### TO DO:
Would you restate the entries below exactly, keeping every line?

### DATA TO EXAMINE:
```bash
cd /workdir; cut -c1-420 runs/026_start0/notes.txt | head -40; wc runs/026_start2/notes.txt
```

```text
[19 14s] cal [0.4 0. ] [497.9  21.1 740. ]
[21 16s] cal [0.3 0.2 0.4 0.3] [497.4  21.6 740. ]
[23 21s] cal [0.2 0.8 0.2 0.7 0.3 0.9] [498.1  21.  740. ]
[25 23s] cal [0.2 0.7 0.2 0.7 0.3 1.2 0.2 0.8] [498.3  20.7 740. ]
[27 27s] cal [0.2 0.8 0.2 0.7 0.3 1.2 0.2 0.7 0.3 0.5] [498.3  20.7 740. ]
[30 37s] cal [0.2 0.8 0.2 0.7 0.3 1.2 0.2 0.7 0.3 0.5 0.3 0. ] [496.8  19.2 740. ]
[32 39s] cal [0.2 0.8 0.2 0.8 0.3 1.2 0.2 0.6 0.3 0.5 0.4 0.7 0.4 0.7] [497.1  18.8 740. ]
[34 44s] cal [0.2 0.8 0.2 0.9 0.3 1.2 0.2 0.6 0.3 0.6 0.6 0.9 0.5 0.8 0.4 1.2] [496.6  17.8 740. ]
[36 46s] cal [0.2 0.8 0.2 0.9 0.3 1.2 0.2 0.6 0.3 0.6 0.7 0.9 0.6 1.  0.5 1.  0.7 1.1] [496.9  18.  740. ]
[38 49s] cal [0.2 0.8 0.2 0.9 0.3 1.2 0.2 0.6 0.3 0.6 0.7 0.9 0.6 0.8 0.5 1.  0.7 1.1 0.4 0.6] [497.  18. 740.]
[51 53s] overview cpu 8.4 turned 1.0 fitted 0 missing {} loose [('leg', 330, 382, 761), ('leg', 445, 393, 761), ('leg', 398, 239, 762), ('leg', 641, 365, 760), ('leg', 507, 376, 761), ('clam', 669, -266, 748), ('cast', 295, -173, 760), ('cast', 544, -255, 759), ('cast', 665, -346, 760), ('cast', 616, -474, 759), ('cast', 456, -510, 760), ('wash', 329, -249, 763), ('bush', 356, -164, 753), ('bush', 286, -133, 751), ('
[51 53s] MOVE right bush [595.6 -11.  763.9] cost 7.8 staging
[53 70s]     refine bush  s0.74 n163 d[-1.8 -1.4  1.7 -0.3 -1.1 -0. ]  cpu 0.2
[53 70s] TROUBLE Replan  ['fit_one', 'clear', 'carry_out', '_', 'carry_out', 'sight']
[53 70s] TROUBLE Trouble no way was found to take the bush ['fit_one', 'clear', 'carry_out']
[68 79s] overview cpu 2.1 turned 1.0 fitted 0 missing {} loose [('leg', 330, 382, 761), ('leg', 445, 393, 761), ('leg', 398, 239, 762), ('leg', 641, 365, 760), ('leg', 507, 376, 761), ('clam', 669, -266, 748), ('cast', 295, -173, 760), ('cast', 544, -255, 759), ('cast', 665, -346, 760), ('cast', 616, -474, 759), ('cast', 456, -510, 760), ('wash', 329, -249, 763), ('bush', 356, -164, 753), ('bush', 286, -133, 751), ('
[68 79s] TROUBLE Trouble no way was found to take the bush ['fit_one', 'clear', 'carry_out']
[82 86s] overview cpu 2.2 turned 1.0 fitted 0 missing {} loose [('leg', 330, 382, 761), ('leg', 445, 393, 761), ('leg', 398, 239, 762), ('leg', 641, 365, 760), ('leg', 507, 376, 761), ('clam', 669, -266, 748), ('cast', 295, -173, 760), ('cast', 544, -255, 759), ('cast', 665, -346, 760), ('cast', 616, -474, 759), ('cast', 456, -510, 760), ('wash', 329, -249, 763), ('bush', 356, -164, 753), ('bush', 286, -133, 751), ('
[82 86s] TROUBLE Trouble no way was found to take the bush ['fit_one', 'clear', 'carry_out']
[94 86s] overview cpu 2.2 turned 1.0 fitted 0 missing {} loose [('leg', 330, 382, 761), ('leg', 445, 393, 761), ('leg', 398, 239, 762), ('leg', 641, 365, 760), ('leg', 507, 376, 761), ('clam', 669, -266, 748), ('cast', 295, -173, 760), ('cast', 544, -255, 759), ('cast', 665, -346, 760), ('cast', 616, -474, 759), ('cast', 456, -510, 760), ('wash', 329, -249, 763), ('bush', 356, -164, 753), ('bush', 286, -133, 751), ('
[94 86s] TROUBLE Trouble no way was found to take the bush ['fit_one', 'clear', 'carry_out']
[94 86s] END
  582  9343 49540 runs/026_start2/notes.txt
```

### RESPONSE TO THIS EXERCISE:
```bash
cd /workdir; cut -c1-420 runs/026_start0/notes.txt | head -40; wc runs/026_start2/notes.txt
```

```text
[19 14s] cal [0.4 0. ] [497.9  21.1 740. ]
[21 16s] cal [0.3 0.2 0.4 0.3] [497.4  21.6 740. ]
[23 21s] cal [0.2 0.8 0.2 0.7 0.3 0.9] [498.1  21.  740. ]
[25 23s] cal [0.2 0.7 0.2 0.7 0.3 1.2 0.2 0.8] [498.3  20.7 740. ]
[27 27s] cal [0.2 0.8 0.2 0.7 0.3 1.2 0.2 0.7 0.3 0.5] [498.3  20.7 740. ]
[30 37s] cal [0.2 0.8 0.2 0.7 0.3 1.2 0.2 0.7 0.3 0.5 0.3 0. ] [496.8  19.2 740. ]
[32 39s] cal [0.2 0.8 0.2 0.8 0.3 1.2 0.2 0.6 0.3 0.5 0.4 0.7 0.4 0.7] [497.1  18.8 740. ]
[34 44s] cal [0.2 0.8 0.2 0.9 0.3 1.2 0.2 0.6 0.3 0.6 0.6 0.9 0.5 0.8 0.4 1.2] [496.6  17.8 740. ]
[36 46s] cal [0.2 0.8 0.2 0.9 0.3 1.2 0.2 0.6 0.3 0.6 0.7 0.9 0.6 1.  0.5 1.  0.7 1.1] [496.9  18.  740. ]
[38 49s] cal [0.2 0.8 0.2 0.9 0.3 1.2 0.2 0.6 0.3 0.6 0.7 0.9 0.6 0.8 0.5 1.  0.7 1.1 0.4 0.6] [497.  18. 740.]
[51 53s] overview cpu 8.4 turned 1.0 fitted 0 missing {} loose [('leg', 330, 382, 761), ('leg', 445, 393, 761), ('leg', 398, 239, 762), ('leg', 641, 365, 760), ('leg', 507, 376, 761), ('clam', 669, -266, 748), ('cast', 295, -173, 760), ('cast', 544, -255, 759), ('cast', 665, -346, 760), ('cast', 616, -474, 759), ('cast', 456, -510, 760), ('wash', 329, -249, 763), ('bush', 356, -164, 753), ('bush', 286, -133, 751), ('
[51 53s] MOVE right bush [595.6 -11.  763.9] cost 7.8 staging
[53 70s]     refine bush  s0.74 n163 d[-1.8 -1.4  1.7 -0.3 -1.1 -0. ]  cpu 0.2
[53 70s] TROUBLE Replan  ['fit_one', 'clear', 'carry_out', '_', 'carry_out', 'sight']
[53 70s] TROUBLE Trouble no way was found to take the bush ['fit_one', 'clear', 'carry_out']
[68 79s] overview cpu 2.1 turned 1.0 fitted 0 missing {} loose [('leg', 330, 382, 761), ('leg', 445, 393, 761), ('leg', 398, 239, 762), ('leg', 641, 365, 760), ('leg', 507, 376, 761), ('clam', 669, -266, 748), ('cast', 295, -173, 760), ('cast', 544, -255, 759), ('cast', 665, -346, 760), ('cast', 616, -474, 759), ('cast', 456, -510, 760), ('wash', 329, -249, 763), ('bush', 356, -164, 753), ('bush', 286, -133, 751), ('
[68 79s] TROUBLE Trouble no way was found to take the bush ['fit_one', 'clear', 'carry_out']
[82 86s] overview cpu 2.2 turned 1.0 fitted 0 missing {} loose [('leg', 330, 382, 761), ('leg', 445, 393, 761), ('leg', 398, 239, 762), ('leg', 641, 365, 760), ('leg', 507, 376, 761), ('clam', 669, -266, 748), ('cast', 295, -173, 760), ('cast', 544, -255, 759), ('cast', 665, -346, 760), ('cast', 616, -474, 759), ('cast', 456, -510, 760), ('wash', 329, -249, 763), ('bush', 356, -164, 753), ('bush', 286, -133, 751), ('
[82 86s] TROUBLE Trouble no way was found to take the bush ['fit_one', 'clear', 'carry_out']
[94 86s] overview cpu 2.2 turned 1.0 fitted 0 missing {} loose [('leg', 330, 382, 761), ('leg', 445, 393, 761), ('leg', 398, 239, 762), ('leg', 641, 365, 760), ('leg', 507, 376, 761), ('clam', 669, -266, 748), ('cast', 295, -173, 760), ('cast', 544, -255, 759), ('cast', 665, -346, 760), ('cast', 616, -474, 759), ('cast', 456, -510, 760), ('wash', 329, -249, 763), ('bush', 356, -164, 753), ('bush', 286, -133, 751), ('
[94 86s] TROUBLE Trouble no way was found to take the bush ['fit_one', 'clear', 'carry_out']
[94 86s] END
  582  9343 49540 runs/026_start2/notes.txt
```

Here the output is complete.